Tenemos, pues, que contribuir a la paz muy discretamente, sabiendo que somos parte del problema. No podemos ser jueces, pero podemos hacer mucho. Nuestra reacción debería centrarse en la compasión con las víctimas de uno y otro lado. ¿Por qué no pensar en un acuerdo internacional en el que se comprometan los países y sus sociedades a intervenir en conflictos armados si hay casos de agresión contra la sociedad civil? La autoridad de la víctima como principio de intervención; las víctimas de uno y otro lado como principio de movilización. No podemos dar lecciones a Israel sobre nacionalismo, pero sí sacar conclusiones del nuestro, tan hostil al diferente que le hemos borrado de nuestra memoria. Sólo podemos criticar Gaza si asumimos la responsabilidad por ese pasado. Por eso resulta tan penosa esa actitud de superioridad moral que muestran nuestros políticos —particularmente la del presidente de Gobierno, que innecesariamente está dilapidando la confianza que generó la España democrática que en 1986 reconoció al Estado de Israel, impensable en tiempos de Franco— o de muchos ciudadanos, manifestándose indignados, que han olvidado lo que hicieron los abuelos. Si no procesamos ese pasado violento, nuestra indignación actual lo reproducirá.
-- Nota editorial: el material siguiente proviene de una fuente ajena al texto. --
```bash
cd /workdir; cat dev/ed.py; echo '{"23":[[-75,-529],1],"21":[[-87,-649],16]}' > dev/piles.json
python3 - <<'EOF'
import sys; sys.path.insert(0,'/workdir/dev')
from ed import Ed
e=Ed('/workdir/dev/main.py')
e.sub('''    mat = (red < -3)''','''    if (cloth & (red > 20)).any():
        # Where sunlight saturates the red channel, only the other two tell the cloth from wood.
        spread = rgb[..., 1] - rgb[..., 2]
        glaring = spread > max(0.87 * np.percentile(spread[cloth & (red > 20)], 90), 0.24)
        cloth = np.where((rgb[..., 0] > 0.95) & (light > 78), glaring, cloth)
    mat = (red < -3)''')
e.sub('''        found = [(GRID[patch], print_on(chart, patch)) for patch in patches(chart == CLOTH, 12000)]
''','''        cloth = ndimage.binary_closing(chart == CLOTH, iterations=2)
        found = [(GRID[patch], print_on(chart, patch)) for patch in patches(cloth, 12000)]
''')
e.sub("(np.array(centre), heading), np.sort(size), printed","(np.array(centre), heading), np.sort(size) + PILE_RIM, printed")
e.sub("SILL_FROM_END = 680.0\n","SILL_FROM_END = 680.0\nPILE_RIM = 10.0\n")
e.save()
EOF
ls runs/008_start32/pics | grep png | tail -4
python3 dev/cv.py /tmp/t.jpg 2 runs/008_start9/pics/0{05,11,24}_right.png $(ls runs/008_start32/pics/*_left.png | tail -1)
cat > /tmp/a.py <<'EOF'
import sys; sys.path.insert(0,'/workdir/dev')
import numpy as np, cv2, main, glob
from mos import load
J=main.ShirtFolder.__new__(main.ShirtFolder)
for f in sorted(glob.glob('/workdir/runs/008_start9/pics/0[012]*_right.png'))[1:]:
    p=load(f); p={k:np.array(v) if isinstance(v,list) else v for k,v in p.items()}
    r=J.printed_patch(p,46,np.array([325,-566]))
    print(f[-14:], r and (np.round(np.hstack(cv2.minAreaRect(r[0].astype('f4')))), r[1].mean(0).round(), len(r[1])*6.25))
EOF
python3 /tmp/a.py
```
El Estado de Israel está protagonizando ciertamente una guerra injusta, por lo desproporcionada, y los Estados deben hacer lo posible para pararla (embargo de armas, revisión de tratados comerciales, actividad diplomática en todos los órdenes, etcétera). Pero no perdamos de vista a la otra parte: la torpeza palestina desde 1948 y el terrorismo de Hamás. Cuando veamos flamear las banderas de Palestina en las metas deberíamos preguntarnos qué ocurriría si tuvieran ellos el poder militar que tiene Israel. Y, mirando hacia dentro, Hamás dice tener a Alá por objetivo, a Mahoma como modelo y al Corán como Constitución… Sólo este fundamentalismo totalitario explica que habiendo Hamás provocado una guerra (y la sigue provocando), sacrificando a su pueblo sólo para dejar en evidencia la brutalidad de Israel, no encuentre respuesta entre los médicos, maestros y ciudadanos palestinos que sufren la violencia israelí y no dicen una palabra sobre la opresión interna. Por todo eso, las imágenes en las metas transmiten una imagen falsa: como si Israel fuera el problema y las banderas palestinas, que los manifestantes exhiben, la solución.

Las críticas al Gobierno de Netanyahu son tan legítimas como las que se hacen a cualquier otra política prepotente o desproporcionad. Eso no es antisemitismo, pero puede serlo si se confunde a Netanyahu con “lo judío”, y, criticando legítimamente la guerra de Israel en Gaza, se demoniza lo judío, al judaísmo en general. No hay que confundir antisionismo (crítica del nacionalismo israelí) con antisemitismo (negación del judío). Pero algo hay de antisemitismo en el ambiente cuando se exige borrar el nombre de Israel de unas camisetas y se celebra, en otras, en las de los Emiratos Árabes. Habría que preguntarse por qué las universidades españolas suspenden la colaboración científica con instituciones israelíes, “a no ser que se hayan manifestado a favor de la paz”, y eximen de esa condición a las instituciones palestinas.

Es sano que la sociedad se movilice contra esa guerra y se ponga del lado de las víctimas de ambas partes; que se critique a Netanyahu pero que no se jalee a Hamás, ni a lo palestino que ellos representan. En esas manifestaciones no sólo se olvida que fue Hamás quien, en un gesto suicida, provocó la guerra, sino que, para conseguir la paz, también tiene que cambiar, además de la política de Israel, muchos contenidos políticos que se esconden en las banderas palestinas que ondean los manifestantes.